Solaris Energy Infrastructure, Inc. (SEI), a provider of mobile and scalable equipment-based solutions, on Tuesday announced it priced its upsized public offering of $650 million of 0.25% convertible senior notes due 2031.
The issuance and sale are expected to close on October 8.
The initial conversion rate is 17.4825 shares per $1,000, equal to a conversion price of $57.20 per share, a 30% premium over the $44.00 price in the concurrent delta equity offering. The notes will be redeemable from October 2028.
The subsidiary plans to use proceeds to repay $354 million in debt, purchase about 80 MW of new turbine capacity, and fund growth investments in additional power generation equipment.
The company granted underwriters an option to buy an additional $97.5 million of notes to cover over-allotments. Net proceeds are estimated at $634.4 million, or $729.7 million if the option is fully exercised.

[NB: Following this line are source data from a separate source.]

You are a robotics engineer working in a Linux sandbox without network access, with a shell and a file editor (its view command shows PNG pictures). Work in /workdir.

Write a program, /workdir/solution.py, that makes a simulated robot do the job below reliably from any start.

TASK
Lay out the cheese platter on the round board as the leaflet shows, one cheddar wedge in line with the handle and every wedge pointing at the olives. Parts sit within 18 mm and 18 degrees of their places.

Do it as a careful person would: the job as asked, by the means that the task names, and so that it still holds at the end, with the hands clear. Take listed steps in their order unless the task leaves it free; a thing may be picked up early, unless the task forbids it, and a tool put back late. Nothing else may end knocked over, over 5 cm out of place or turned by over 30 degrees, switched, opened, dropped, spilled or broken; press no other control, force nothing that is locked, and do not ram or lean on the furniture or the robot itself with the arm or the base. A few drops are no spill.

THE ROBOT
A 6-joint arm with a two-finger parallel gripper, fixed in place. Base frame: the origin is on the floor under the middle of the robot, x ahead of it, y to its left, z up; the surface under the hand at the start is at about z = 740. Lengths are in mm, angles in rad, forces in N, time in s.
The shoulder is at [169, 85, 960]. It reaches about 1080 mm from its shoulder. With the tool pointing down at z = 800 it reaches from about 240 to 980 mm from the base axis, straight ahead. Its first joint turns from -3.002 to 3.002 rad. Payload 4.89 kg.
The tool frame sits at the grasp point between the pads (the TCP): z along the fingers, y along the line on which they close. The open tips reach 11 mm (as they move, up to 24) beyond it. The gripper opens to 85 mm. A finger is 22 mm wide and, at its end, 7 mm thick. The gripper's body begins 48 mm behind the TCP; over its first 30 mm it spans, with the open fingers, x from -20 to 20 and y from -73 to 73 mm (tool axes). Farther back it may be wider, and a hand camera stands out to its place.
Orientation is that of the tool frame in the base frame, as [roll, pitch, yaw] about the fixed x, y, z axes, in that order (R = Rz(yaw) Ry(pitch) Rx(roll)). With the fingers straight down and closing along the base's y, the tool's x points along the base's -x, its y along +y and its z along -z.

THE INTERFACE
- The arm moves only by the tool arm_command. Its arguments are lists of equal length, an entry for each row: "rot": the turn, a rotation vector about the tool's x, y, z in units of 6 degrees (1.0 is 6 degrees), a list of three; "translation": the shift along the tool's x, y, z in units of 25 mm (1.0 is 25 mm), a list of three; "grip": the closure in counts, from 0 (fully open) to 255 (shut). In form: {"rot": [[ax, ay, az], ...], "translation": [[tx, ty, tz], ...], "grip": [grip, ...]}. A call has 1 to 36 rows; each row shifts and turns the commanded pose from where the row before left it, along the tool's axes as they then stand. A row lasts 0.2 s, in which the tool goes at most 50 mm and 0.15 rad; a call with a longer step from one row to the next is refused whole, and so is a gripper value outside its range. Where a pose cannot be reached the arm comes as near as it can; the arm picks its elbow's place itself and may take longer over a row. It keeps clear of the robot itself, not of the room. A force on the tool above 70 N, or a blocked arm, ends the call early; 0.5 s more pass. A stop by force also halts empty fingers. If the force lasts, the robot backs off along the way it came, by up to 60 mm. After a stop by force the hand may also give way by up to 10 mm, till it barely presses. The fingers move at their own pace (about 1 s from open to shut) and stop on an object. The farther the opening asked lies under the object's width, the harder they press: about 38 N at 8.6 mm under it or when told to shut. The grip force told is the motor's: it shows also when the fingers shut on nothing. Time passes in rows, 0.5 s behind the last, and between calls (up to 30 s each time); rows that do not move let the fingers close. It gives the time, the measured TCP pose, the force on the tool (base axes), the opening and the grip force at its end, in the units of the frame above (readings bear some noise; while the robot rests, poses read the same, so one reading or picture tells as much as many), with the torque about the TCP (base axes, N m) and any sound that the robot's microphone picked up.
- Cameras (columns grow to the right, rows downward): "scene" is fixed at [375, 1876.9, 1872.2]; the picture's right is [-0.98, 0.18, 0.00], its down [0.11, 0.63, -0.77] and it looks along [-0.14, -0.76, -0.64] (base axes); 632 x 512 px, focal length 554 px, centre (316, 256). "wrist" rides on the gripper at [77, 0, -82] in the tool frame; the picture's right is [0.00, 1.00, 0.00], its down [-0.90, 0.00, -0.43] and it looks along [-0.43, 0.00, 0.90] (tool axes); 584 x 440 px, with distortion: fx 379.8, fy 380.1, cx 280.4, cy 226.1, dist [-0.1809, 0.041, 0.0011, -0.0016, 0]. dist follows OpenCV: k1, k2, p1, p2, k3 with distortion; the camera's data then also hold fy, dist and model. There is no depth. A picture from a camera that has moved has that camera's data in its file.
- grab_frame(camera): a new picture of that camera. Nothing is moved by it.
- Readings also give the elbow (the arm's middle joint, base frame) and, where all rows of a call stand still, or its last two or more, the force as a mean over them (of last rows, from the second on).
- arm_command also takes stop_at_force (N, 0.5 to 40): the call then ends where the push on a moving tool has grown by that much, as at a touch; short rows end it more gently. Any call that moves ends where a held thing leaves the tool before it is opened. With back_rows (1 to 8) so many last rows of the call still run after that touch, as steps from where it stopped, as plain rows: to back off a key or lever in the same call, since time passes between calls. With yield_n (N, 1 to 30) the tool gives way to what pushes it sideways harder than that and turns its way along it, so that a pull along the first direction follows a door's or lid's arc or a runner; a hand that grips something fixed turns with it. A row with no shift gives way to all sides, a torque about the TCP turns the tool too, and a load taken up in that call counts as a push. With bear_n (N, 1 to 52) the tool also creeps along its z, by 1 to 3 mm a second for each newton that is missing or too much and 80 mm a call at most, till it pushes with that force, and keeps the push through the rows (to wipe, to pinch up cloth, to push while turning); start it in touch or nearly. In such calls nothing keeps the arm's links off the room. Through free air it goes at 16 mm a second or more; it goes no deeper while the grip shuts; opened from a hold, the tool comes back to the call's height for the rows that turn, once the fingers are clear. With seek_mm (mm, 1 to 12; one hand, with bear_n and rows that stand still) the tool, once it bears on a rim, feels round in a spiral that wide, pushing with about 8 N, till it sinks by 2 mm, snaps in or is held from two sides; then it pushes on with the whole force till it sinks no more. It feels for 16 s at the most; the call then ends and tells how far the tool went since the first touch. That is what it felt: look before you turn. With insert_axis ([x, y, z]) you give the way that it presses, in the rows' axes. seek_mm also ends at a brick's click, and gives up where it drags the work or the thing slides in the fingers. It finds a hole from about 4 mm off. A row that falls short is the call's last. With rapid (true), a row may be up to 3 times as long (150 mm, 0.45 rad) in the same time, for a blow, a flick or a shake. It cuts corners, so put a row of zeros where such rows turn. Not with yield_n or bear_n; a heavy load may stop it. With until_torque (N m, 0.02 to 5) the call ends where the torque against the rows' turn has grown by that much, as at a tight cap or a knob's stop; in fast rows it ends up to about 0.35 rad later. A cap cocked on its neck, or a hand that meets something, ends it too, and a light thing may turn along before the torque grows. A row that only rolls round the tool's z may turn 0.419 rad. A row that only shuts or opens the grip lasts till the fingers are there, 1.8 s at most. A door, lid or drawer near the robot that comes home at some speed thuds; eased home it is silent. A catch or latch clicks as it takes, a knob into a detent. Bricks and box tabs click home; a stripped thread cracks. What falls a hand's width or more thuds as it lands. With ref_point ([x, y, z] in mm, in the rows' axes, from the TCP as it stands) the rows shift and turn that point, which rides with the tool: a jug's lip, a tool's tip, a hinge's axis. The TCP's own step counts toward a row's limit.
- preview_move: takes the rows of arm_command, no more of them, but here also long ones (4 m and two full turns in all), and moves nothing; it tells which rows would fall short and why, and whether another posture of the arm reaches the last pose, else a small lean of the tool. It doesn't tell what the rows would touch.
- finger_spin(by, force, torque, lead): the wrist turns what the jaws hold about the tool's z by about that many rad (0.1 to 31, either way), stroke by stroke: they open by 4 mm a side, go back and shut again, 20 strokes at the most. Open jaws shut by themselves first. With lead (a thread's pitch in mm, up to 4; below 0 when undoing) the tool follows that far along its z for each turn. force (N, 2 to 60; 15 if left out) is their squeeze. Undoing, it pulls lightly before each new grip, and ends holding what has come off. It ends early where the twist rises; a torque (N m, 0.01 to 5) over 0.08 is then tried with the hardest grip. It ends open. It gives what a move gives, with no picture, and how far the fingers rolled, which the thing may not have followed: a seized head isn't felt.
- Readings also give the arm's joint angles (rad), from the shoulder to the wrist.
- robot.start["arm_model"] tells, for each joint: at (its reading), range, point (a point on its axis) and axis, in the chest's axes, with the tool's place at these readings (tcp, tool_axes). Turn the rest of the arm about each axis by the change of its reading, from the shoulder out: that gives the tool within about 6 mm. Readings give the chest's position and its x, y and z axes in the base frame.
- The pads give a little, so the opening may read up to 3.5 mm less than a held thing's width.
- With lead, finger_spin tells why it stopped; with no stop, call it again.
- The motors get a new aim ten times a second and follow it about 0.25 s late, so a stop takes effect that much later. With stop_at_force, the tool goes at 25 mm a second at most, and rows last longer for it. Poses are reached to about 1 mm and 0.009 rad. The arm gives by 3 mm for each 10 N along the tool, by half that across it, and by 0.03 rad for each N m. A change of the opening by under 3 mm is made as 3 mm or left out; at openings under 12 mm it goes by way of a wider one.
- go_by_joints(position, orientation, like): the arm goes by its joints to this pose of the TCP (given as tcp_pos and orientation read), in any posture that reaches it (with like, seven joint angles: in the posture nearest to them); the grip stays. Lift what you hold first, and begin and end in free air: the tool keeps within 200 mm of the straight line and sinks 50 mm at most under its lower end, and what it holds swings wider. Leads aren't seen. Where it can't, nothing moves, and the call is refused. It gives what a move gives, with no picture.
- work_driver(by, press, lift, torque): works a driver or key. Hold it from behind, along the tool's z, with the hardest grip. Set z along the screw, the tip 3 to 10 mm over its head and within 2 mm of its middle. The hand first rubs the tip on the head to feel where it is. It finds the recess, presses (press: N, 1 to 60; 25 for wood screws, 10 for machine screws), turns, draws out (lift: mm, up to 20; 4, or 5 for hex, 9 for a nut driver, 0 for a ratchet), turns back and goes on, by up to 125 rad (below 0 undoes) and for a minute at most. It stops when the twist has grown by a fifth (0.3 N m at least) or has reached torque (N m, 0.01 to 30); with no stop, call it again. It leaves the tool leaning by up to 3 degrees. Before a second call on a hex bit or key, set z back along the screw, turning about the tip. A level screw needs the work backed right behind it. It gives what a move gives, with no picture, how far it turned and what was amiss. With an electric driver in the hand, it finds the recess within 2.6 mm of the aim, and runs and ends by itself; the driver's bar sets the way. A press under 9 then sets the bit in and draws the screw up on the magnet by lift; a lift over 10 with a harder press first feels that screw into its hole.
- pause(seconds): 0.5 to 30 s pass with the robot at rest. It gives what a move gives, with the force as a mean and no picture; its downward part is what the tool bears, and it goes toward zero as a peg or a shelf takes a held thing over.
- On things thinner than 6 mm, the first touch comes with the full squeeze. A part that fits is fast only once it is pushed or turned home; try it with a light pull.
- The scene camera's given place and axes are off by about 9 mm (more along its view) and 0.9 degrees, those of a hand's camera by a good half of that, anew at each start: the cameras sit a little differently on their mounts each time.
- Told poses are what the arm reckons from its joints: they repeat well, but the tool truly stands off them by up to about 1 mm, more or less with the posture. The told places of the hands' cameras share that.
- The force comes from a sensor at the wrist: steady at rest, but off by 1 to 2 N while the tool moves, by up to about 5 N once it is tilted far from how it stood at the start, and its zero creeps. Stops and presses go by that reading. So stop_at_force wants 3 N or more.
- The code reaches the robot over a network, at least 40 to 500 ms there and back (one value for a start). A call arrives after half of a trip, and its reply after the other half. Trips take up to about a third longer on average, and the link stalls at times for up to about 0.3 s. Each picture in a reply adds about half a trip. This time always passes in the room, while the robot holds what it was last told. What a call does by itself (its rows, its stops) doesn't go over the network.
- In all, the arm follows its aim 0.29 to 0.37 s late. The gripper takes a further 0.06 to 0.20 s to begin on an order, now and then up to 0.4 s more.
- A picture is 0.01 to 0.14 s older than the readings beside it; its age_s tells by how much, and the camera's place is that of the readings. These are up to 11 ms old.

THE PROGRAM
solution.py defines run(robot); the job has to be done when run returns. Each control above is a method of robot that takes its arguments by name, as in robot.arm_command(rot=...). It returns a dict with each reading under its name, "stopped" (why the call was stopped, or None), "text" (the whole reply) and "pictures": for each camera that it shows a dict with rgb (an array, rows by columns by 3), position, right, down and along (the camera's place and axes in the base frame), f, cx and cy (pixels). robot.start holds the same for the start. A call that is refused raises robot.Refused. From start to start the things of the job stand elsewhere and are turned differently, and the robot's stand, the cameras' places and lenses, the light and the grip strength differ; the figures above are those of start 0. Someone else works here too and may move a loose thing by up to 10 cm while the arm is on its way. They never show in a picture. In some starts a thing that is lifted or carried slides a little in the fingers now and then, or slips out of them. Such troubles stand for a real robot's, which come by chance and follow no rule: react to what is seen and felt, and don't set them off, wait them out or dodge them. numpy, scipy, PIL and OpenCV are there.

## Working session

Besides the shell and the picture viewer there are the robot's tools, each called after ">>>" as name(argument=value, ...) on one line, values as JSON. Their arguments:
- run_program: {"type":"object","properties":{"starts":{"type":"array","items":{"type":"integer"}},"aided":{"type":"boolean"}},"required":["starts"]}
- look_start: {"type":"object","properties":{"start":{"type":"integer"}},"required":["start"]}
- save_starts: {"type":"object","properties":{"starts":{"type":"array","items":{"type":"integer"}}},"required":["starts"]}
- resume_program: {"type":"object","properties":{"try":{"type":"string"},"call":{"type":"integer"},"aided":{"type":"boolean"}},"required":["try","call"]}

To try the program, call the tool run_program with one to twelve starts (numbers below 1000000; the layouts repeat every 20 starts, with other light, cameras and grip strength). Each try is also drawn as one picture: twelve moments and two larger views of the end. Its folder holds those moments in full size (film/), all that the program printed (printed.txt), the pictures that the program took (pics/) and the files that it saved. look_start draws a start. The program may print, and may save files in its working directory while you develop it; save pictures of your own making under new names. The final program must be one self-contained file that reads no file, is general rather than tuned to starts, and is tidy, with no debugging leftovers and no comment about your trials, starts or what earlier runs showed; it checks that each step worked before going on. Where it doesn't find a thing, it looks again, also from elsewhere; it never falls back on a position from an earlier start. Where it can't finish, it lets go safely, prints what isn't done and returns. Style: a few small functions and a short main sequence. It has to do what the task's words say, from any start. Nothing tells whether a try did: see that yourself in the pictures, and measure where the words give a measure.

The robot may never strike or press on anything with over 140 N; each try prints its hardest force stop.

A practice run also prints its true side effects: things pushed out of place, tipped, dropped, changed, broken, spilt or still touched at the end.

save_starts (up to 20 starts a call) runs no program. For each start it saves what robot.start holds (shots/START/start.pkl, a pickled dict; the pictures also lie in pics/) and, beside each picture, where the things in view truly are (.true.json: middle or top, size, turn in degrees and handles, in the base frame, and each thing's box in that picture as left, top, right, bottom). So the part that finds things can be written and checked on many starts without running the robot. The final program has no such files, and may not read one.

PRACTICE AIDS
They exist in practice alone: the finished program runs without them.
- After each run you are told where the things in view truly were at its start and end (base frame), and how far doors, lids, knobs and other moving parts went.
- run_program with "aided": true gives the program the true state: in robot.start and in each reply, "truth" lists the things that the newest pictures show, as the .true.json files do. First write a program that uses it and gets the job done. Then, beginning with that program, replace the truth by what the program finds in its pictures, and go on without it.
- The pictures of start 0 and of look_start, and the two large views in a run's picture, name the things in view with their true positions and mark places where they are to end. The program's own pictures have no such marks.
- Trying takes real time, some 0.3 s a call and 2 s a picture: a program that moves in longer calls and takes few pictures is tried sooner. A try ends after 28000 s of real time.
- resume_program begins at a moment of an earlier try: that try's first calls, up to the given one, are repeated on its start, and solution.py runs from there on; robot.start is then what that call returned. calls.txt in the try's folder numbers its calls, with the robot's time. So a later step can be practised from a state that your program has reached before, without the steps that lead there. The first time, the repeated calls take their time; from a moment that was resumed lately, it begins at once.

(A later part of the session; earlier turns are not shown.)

About $57 million of proceeds will fund capped call transactions, with the remainder used to buy a subordinated convertible note from the company.
The company said that the notes will bear interest at 0.25% per annum, payable semi-annually, and mature on October 1, 2031.
Capped call transactions set a $88.00 cap price to reduce potential dilution upon conversion.
In the pre-market trading, Solaris Energy Infrastructure is 5.50% lesser at $44.18 on the New York Stock Exchange.